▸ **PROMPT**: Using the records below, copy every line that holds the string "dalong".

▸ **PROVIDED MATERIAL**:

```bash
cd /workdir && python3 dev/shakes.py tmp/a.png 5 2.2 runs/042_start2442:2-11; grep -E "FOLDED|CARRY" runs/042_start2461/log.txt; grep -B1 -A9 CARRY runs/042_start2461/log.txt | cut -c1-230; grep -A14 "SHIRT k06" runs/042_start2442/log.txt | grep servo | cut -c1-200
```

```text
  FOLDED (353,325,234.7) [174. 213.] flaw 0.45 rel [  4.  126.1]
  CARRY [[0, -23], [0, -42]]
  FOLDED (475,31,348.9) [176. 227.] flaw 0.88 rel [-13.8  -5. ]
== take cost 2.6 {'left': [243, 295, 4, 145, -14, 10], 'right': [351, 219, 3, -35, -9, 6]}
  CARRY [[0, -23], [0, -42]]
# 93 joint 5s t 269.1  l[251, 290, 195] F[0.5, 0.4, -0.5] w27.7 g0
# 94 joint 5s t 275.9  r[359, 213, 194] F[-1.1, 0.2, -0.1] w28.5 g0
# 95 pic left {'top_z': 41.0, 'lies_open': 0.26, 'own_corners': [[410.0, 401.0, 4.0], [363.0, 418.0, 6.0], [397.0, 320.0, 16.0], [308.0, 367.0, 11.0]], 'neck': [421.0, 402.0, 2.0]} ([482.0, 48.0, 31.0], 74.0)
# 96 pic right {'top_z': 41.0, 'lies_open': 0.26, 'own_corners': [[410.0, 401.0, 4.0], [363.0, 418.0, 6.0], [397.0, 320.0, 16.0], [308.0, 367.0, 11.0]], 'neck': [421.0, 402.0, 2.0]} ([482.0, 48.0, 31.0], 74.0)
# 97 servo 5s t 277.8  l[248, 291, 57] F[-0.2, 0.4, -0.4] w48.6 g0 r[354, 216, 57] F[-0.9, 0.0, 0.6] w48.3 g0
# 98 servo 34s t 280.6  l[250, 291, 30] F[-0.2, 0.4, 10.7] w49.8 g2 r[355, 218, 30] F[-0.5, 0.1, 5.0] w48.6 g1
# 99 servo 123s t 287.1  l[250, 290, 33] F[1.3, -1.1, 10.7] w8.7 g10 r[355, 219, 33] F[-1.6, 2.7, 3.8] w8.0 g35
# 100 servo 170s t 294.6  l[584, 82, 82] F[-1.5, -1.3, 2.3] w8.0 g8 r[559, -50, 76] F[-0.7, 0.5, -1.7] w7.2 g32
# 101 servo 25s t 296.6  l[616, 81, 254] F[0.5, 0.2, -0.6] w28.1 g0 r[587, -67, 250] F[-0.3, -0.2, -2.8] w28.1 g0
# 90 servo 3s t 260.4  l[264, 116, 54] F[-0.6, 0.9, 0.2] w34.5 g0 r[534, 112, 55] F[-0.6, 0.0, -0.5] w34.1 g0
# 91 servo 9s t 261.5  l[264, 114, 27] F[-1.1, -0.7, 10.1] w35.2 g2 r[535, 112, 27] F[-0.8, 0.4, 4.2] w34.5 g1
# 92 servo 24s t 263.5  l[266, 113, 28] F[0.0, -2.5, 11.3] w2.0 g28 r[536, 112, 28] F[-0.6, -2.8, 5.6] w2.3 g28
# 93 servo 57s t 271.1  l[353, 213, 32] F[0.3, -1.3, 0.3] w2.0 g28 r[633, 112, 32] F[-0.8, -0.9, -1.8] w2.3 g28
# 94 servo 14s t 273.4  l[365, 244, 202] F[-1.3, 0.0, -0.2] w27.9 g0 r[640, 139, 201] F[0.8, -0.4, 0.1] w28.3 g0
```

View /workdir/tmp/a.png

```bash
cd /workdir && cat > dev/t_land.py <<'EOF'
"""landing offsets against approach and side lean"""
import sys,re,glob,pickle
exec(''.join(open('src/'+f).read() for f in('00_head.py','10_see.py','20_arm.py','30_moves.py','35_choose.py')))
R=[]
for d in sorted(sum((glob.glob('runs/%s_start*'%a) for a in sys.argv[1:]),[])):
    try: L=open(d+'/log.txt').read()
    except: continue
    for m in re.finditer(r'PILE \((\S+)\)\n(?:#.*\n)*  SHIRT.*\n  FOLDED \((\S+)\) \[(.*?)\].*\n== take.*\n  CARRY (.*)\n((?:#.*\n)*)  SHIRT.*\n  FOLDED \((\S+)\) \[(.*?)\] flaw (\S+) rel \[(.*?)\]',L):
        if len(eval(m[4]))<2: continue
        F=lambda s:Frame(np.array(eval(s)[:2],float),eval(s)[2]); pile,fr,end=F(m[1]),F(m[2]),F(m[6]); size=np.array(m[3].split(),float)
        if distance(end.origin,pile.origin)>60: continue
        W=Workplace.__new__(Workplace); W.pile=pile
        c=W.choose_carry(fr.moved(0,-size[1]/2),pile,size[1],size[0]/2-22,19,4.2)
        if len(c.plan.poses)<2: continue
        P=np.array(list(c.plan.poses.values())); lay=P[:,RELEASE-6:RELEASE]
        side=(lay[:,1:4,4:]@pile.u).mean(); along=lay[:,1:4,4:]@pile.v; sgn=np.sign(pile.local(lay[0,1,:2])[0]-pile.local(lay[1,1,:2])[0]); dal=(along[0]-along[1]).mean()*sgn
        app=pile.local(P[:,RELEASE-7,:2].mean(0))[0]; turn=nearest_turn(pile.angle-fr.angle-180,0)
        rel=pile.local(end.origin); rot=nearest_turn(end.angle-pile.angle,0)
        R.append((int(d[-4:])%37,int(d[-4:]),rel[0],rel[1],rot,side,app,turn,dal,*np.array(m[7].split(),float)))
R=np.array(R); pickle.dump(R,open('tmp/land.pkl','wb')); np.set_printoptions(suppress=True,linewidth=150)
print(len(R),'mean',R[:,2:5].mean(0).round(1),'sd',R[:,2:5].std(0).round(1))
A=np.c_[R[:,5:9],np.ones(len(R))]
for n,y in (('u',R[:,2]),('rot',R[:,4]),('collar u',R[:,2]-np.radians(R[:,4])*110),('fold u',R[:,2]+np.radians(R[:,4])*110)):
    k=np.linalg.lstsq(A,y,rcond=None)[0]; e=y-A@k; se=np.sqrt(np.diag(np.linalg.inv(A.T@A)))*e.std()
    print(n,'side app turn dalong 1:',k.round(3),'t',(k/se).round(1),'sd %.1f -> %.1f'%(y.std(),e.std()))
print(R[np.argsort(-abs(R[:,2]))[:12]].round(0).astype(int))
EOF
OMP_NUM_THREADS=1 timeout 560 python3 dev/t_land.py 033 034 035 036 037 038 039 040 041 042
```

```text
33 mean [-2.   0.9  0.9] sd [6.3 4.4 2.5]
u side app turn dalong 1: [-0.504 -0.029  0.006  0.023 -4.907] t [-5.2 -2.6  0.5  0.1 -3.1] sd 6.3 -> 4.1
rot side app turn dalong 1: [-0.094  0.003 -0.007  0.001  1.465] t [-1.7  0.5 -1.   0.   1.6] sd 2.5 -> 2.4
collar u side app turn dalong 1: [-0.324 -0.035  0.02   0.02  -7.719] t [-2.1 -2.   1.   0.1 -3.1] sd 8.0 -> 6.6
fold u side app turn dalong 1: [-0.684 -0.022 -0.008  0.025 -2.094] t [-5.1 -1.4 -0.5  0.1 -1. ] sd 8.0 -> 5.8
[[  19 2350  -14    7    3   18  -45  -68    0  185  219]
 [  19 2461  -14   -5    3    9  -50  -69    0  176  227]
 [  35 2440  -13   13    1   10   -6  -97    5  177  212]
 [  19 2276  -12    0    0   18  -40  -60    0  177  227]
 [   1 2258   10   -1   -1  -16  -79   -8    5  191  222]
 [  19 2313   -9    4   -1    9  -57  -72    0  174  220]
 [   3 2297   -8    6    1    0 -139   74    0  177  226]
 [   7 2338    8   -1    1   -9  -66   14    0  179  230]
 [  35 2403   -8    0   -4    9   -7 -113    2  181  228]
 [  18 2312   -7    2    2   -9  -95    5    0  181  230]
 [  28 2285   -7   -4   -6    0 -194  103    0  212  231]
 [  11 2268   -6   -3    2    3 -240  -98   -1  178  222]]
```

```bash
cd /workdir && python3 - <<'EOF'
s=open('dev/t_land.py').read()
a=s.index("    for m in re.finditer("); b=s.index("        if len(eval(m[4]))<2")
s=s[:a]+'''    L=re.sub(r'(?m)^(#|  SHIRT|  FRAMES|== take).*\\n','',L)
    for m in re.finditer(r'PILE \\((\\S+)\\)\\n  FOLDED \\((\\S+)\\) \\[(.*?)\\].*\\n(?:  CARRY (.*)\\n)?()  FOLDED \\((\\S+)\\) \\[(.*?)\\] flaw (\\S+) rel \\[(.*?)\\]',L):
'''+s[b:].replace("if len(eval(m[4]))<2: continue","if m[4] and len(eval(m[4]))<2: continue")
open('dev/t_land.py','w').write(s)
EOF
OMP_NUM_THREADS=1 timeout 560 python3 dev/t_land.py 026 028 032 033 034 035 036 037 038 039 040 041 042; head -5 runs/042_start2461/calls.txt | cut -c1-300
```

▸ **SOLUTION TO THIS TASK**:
    print(n,'side app turn dalong 1:',k.round(3),'t',(k/se).round(1),'sd %.1f -> %.1f'%(y.std(),e.std()))
u side app turn dalong 1: [-0.504 -0.029  0.006  0.023 -4.907] t [-5.2 -2.6  0.5  0.1 -3.1] sd 6.3 -> 4.1
rot side app turn dalong 1: [-0.094  0.003 -0.007  0.001  1.465] t [-1.7  0.5 -1.   0.   1.6] sd 2.5 -> 2.4
collar u side app turn dalong 1: [-0.324 -0.035  0.02   0.02  -7.719] t [-2.1 -2.   1.   0.1 -3.1] sd 8.0 -> 6.6
fold u side app turn dalong 1: [-0.684 -0.022 -0.008  0.025 -2.094] t [-5.1 -1.4 -0.5  0.1 -1. ] sd 8.0 -> 5.8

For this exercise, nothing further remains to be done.